One can kind of see what Kingwell means. Florida has that brash, too-perfectly-groomed, relentlessly upbeat feel, the simple message to sell in easy soundbites, the gravitation towards the powerful and influential, that are characteristic of salesmen. But poke that huckster facade and you find a lot more substance underneath — the soundbites are distillations of a lot of real research that has been thought about a great deal. Like a good salesman, Florida knows how to pitch to the right level for different audiences, but also, like the best salesmen, he has a genuine product to sell. One might not agree with what he’s saying, but he should not just be dismissed superficially.
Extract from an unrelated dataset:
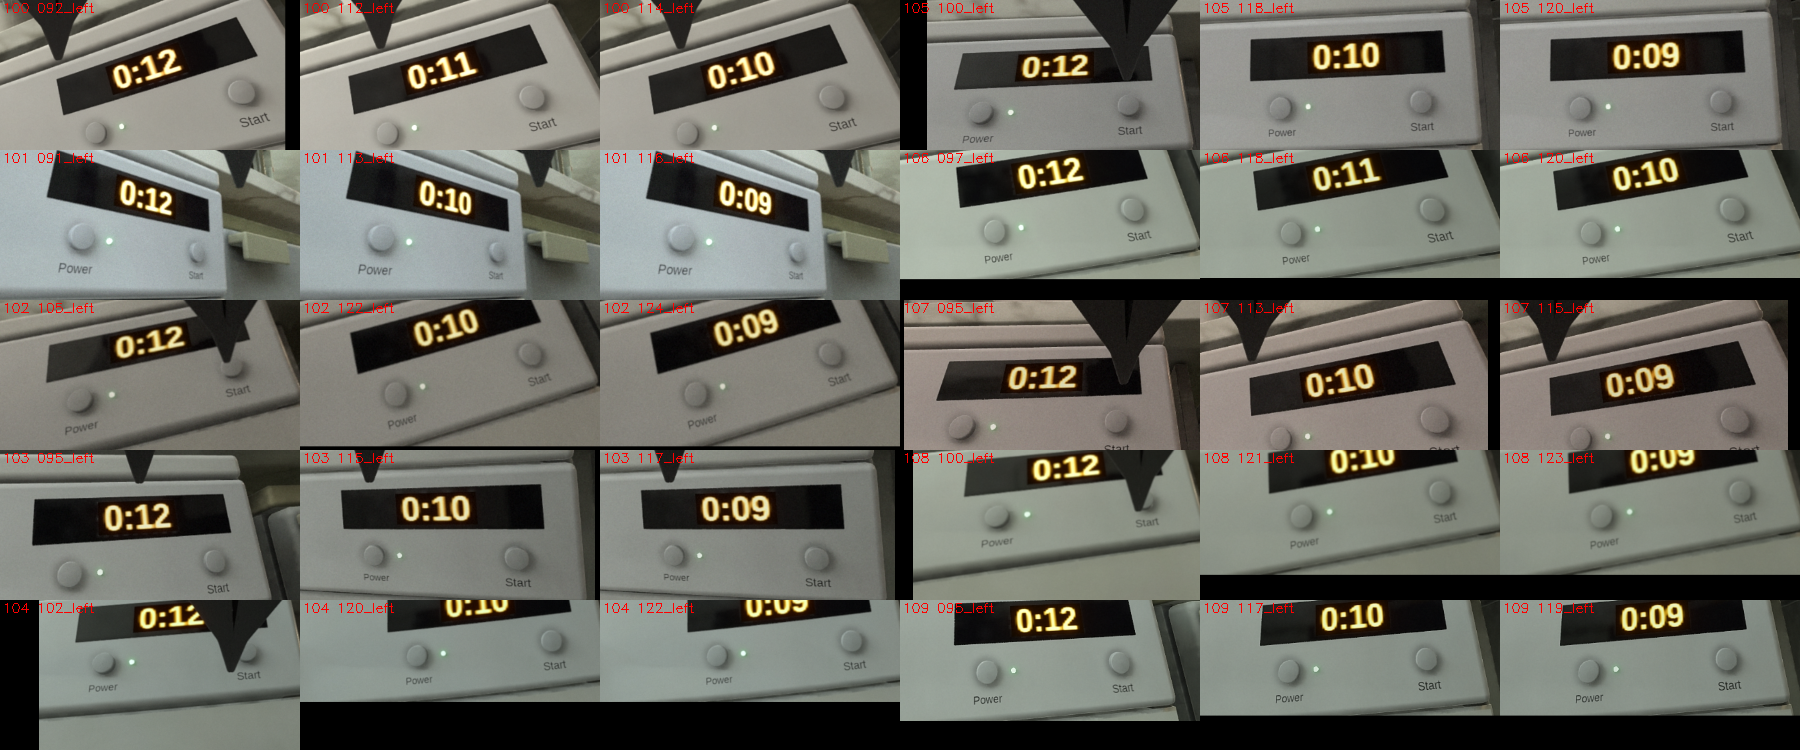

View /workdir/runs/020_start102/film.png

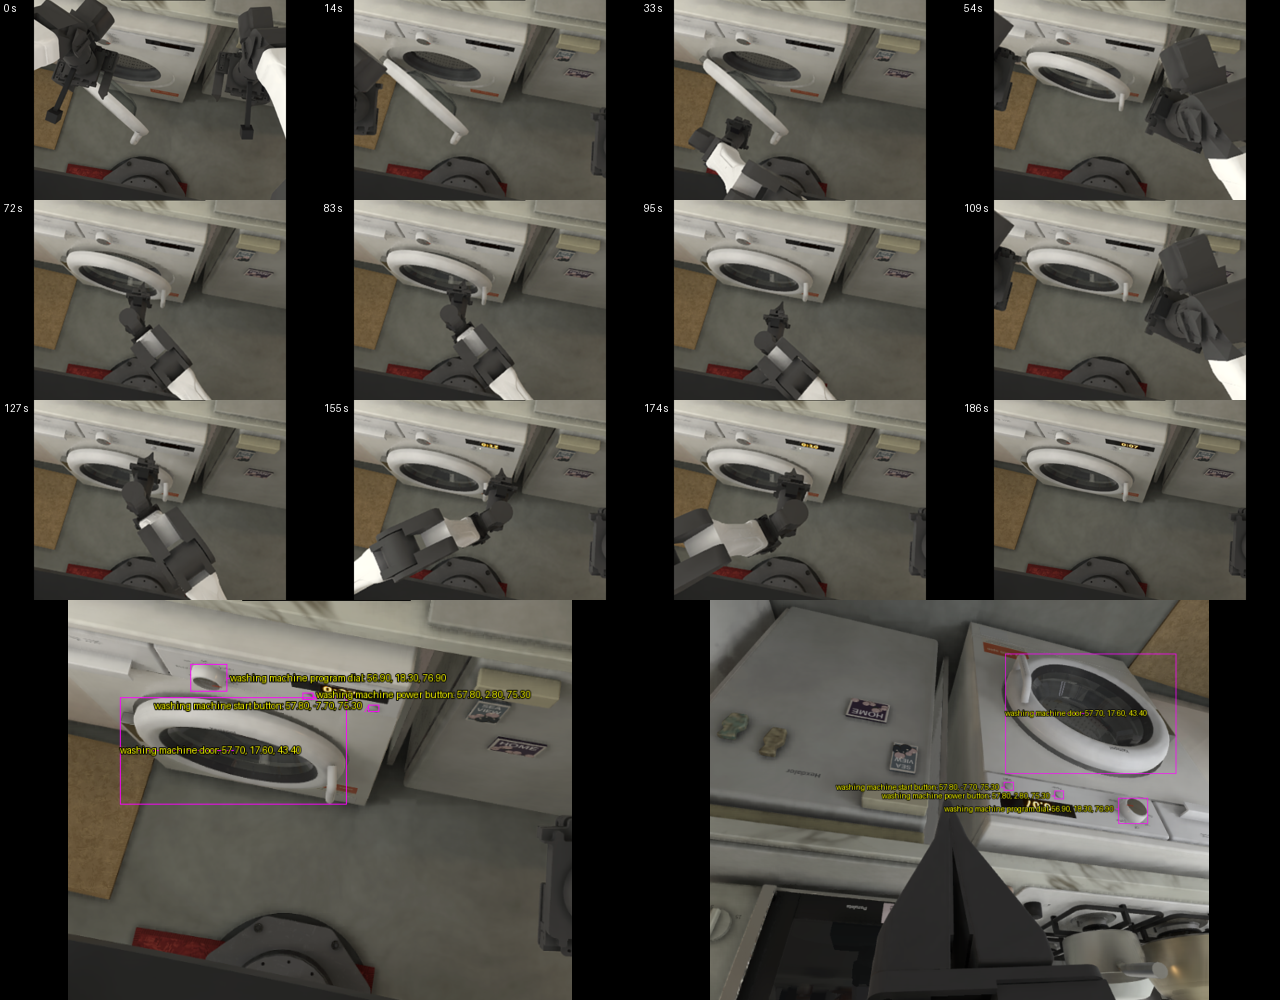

It would be equally easy to dismiss Kingwell’s jibe as protecting his turf. Florida is the loud American who has suddenly stepped into all of the spaces where Kingwell plays — urbanism, go-to public thinker, the university, the media. It doesn’t help that Florida’s recent move to Toronto has echoes of Jane Jacobs — a renowned urban thinker abandoning the United States to move to Toronto as a city that embodies the ideals he writes about.

But underneath the apparent turf war lies a genuine clash of intellectual styles — one that makes their disagreement perhaps inevitable, but that can also produce a rich debate of ideas for Toronto.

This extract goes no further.